Wheeler will likely be confirmed by the Senate, which has shown an utter inability to function, much less demand qualified nominees to head federal agencies. We believe that Mr. Wheeler, a former coal lobbyist and architect in a decades-long campaign to discredit climate change science, is grossly unfit for this position. And even if we ignore the previous chapters in his career, there remains his deeply troubling and disqualifying record as acting EPA administrator since he took over the position last summer.

During his tenure, Mr. Wheeler has unveiled the EPA’s polluter-friendly replacement for the Clean Power Plan (with the EPA’s own data suggesting this replacement plan could result in as many as 1,400 premature deaths annually from air pollution by 2030); he has reduced air quality standards to accommodate polluters including here in Illinois; he has acted to restrict consideration of scientific evidence in regulatory rule-makings; and he has moved to freeze federal requirements for improving fuel efficiency standards in automobiles. For the first time in four years carbon emissions have risen and referrals by the EPA of polluter crimes to the Justice Department are at the lowest point in 30 years.

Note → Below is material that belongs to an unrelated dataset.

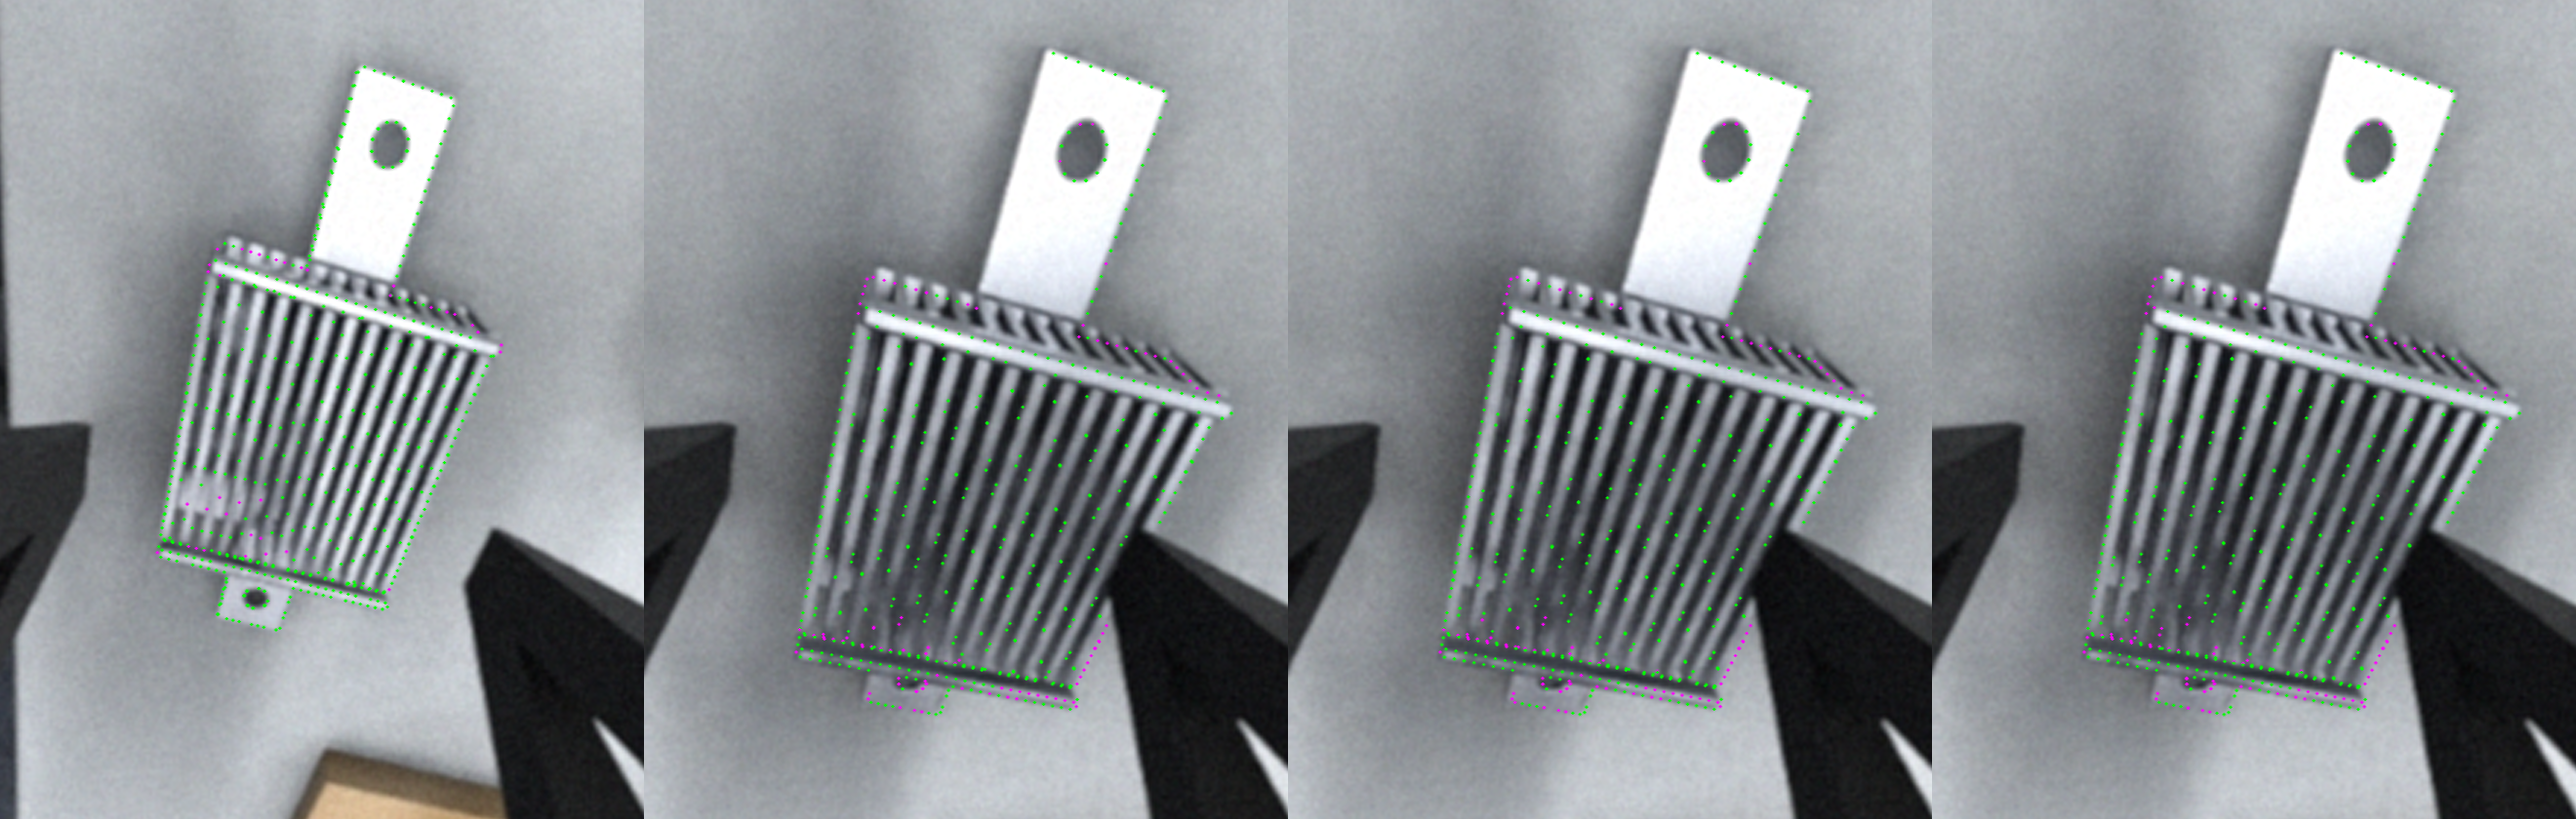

During the recent holiday season alone Wheeler announced a series of insidious rule changes that bring devastating impacts to public health. He has proposed eliminating Obama-era pollution controls for new coal-fired power plants; he has unraveled the EPA’s success of protecting wetlands and sources of clean drinking water; and he has moved to strip the EPA of its ability to regulate mercury pollution as a matter of public health — keep in mind that mercury is a known neurotoxin.

These are not the actions of someone committed to environmental protection, nor they are the actions of anyone who is qualified to lead the EPA. These are instead the actions of someone intent on obliterating decades of bipartisan support for clean air and water protections, and on prioritizing polluter profits over protections for human health. His rollback agenda is subsidizing the cost of business for polluters and shifting undue balance on to the health and welfare of ordinary people.

In the event that Mr. Wheeler is confirmed by the Senate, it will be time for Illinois to act. We are calling on Attorney General Kwame Raoul to continue his predecessor’s exceptional record of challenging these rollbacks in court and we hope Gov. J.B. Pritzker will provide his administration’s full support. Our state must hold the line against Wheeler’s agenda, and adopt the strongest protections of public health and enact laws that ensure human lives are not sacrificed for profits.

If enough states commit strong environmental and public health regulations, it will force polluters to reduce their impacts, regardless of rollbacks at the federal level. Wheeler is wrong for the job at the EPA, but no matter his fate, it’s time for Illinois to step up.

Jerry Adelmann is the president and CEO of Openlands, one of the nation’s oldest metropolitan conservation organizations.